Good Friday, March 25, 2016

Homily by Archbishop Brendan M. O’Brien
Good Friday 2016
St. Mary’s Cathedral
March 25, 2016

Anyone who listens to the account of Jesus’s passion and death cannot help but be struck by the suffering it contains: the excruciating physical pain, the grief of betrayal and abandonment. But the account of the Passion and Death of Jesus is not just the story of one man’s suffering, or even a representation of the suffering which takes place in the lives of so many people today. No, the account of Jesus’s Passion and Death is painted on a much broader canvas. Because it involves Jesus, God made man; it is the story of our salvation.

Salvation literally means healing. To be saved means to be healed or made well. But from what do we need to be saved? The answer we usually give is ‘sin’. But what is that? It is both our flawed human nature, which we sometimes refer to as original sin, as well as the actual sins we commit.

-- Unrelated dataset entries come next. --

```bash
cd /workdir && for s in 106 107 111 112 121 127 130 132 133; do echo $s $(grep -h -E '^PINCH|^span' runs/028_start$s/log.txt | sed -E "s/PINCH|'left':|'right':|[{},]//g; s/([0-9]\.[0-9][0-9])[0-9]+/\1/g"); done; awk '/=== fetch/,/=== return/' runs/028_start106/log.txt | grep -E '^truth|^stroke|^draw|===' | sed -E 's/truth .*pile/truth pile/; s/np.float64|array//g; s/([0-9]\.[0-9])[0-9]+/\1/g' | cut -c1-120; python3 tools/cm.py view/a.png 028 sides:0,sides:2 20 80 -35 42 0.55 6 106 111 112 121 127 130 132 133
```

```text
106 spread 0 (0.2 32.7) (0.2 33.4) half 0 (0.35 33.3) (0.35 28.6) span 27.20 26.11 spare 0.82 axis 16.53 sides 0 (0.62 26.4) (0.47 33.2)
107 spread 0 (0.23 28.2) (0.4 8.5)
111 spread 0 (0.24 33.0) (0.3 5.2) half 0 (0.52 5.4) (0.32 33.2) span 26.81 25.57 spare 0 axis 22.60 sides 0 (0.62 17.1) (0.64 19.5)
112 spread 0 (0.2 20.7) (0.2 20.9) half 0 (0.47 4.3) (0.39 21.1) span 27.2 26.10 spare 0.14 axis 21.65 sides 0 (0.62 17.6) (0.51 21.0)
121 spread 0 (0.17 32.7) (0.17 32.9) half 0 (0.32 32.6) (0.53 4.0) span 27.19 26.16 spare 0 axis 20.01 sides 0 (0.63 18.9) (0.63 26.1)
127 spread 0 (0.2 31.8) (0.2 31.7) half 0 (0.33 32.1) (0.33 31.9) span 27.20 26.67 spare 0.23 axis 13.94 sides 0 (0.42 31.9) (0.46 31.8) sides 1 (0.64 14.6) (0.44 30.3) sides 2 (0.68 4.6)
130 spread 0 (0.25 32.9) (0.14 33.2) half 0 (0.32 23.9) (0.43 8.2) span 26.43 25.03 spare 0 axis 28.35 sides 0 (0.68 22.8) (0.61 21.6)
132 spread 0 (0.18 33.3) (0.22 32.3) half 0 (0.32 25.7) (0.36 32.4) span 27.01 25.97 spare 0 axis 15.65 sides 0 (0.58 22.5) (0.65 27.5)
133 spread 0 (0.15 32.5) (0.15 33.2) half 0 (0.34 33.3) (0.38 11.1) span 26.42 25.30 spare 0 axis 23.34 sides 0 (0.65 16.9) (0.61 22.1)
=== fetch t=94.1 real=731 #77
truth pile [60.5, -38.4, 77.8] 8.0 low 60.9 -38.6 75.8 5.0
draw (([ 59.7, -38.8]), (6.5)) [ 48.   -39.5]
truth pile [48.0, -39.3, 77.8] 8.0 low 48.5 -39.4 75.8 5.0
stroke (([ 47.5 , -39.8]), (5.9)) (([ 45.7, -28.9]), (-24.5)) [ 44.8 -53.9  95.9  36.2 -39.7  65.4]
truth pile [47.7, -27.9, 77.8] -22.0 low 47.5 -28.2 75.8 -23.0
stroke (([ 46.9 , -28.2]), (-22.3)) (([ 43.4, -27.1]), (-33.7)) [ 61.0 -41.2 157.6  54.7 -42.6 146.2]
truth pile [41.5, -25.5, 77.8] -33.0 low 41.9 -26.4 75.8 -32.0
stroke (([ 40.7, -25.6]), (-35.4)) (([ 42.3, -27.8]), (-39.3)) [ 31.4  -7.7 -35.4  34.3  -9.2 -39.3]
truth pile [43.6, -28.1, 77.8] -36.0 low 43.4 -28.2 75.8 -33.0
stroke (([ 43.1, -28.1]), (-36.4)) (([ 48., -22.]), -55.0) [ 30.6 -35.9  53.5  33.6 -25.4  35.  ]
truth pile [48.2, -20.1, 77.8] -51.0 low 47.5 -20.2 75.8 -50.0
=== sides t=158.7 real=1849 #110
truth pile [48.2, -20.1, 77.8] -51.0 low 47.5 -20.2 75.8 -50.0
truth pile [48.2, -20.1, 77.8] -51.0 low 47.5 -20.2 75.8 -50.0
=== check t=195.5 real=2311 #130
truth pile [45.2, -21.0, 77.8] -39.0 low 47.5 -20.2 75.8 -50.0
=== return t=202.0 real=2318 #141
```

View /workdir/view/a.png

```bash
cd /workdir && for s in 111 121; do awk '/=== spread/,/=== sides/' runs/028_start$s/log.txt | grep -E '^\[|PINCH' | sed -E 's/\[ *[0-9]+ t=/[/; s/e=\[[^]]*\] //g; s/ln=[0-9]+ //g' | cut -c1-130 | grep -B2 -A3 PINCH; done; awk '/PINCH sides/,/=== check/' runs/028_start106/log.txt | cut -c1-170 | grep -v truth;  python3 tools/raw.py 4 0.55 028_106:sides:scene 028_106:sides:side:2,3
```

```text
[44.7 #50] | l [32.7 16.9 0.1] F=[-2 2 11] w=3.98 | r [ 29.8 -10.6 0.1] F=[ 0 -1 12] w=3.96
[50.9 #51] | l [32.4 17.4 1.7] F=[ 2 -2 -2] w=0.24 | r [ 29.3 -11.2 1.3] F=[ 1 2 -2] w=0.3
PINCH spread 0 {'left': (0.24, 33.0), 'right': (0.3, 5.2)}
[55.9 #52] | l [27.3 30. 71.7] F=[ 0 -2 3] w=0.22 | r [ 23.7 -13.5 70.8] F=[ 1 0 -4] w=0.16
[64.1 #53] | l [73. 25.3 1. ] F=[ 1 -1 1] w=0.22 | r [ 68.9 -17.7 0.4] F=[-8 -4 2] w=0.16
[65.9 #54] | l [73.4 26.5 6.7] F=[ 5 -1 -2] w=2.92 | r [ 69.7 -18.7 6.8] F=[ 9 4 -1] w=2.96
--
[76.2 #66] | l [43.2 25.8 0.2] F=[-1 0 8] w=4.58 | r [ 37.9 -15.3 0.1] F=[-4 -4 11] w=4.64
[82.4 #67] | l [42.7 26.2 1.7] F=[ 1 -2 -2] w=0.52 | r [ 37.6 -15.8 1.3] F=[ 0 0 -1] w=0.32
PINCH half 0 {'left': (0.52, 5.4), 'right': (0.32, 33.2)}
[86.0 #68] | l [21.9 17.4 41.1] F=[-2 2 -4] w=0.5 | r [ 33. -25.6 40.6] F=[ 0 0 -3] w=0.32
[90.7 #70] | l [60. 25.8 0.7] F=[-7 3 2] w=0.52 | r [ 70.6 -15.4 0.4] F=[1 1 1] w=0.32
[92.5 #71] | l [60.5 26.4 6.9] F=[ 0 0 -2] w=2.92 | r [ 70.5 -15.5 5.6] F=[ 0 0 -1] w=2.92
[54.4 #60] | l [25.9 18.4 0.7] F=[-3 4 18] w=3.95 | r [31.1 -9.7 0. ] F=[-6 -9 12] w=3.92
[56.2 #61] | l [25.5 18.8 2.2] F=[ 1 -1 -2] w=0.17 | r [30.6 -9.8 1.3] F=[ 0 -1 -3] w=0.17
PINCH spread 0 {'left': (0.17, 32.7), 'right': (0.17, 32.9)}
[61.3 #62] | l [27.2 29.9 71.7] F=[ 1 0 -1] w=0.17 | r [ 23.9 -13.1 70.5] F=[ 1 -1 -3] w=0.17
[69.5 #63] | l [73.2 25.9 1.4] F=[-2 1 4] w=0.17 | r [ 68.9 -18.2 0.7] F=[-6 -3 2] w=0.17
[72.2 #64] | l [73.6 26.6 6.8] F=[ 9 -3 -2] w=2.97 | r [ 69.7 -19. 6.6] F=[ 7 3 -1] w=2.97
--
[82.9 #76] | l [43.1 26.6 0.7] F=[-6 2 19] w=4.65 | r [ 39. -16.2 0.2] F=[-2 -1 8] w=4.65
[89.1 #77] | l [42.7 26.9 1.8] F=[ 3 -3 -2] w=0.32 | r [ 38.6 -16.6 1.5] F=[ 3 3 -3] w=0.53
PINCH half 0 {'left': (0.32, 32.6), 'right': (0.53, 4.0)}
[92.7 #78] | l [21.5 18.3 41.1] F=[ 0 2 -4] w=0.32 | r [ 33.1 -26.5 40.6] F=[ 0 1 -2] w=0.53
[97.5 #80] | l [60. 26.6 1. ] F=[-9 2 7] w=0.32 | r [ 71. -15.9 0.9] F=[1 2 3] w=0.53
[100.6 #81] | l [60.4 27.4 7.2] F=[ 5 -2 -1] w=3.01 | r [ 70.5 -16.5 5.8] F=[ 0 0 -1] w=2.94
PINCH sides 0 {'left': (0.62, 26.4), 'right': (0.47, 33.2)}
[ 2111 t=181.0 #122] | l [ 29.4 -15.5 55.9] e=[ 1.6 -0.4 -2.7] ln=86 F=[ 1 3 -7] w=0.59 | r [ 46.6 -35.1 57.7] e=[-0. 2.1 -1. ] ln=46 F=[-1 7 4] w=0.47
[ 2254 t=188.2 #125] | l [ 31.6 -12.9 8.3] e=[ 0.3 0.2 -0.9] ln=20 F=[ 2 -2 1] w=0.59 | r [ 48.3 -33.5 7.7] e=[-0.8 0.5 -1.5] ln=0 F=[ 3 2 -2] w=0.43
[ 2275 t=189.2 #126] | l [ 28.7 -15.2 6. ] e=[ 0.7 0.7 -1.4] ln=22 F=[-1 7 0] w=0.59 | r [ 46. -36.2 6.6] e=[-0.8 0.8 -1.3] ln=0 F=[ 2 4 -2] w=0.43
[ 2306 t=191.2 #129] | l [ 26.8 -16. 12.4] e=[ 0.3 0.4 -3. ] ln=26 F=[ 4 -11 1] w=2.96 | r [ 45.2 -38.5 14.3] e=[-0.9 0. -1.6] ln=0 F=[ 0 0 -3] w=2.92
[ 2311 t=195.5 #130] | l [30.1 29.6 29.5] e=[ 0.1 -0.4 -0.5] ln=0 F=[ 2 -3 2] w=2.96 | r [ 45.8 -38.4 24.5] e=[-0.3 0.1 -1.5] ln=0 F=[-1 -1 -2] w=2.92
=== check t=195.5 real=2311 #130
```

At the heart of sin is separation – the kind of separation we experience in ourselves, between the person we should and want to be and the person we are. Sin is also about the separation we experience between ourselves and other people. And sin is the separation we experience from the ultimate purpose and meaning of our lives – or, in religious terms, that sense of separation or distance we feel from God. What has the power to heal sin is grace: the recognition of God’s love for us.

We are all familiar with the Hymn “Amazing Grace”. Its author was John Newton, a sailor involved in the slave trade in the 18th century. He was caught in a raging storm at sea, and, relying on his childhood memory of his Christian faith, he prayed for deliverance. He was rescued, and eventually got out of the slave trade, became a minister and notable preacher, and penned that famous hymn whose most memorable words are surely, “I once was lost, but now am found; was blind but now I see.”

This is an example of the grace that is able to heal our separation from God, from others, and also from the conflict within ourselves. St. Paul gives us a memorable description of this inner conflict when he says, in Romans 7:19, “I do not understand my own actions……For I do not do the good I want, but the evil I do not want is what I do.”

The Cross, which dominates today’s liturgy and which we will venerate in a few minutes, is the symbol of God’s love for us which is given to us freely and unconditionally – not because we deserve it, but simply because God loves us, because we are his. The Cross is the ultimate symbol of self-sacrifice and compassion. To prove the extent of God’s love for us, Christ chose the worst possible kind of death, being crucified as a condemned criminal.

When we look on the Cross, it is meant to elicit in us love in return. This is how it brings about the healing effect of salvation – the realization that, despite our failings and imperfections, we are loved by God; and, because God’s merciful love extends beyond us to others, they, too, should be the recipients of our love and concern.
As sign of God’s love, the Cross is a powerful symbol. Its vertical beam represents the reuniting of heaven and earth, God and humanity. Its horizontal beam with Christ’s arms outstretched on it signifies the reuniting of human beings with one another, since we are all the beneficiaries of that same great love.

On this Good Friday, during the Year of Mercy, may we be ever more mindful of God’s love for us exhibited in Christ’s death on the Cross. May we realize and accept its power to heal the separation within us, our separation from others, and our separation from God.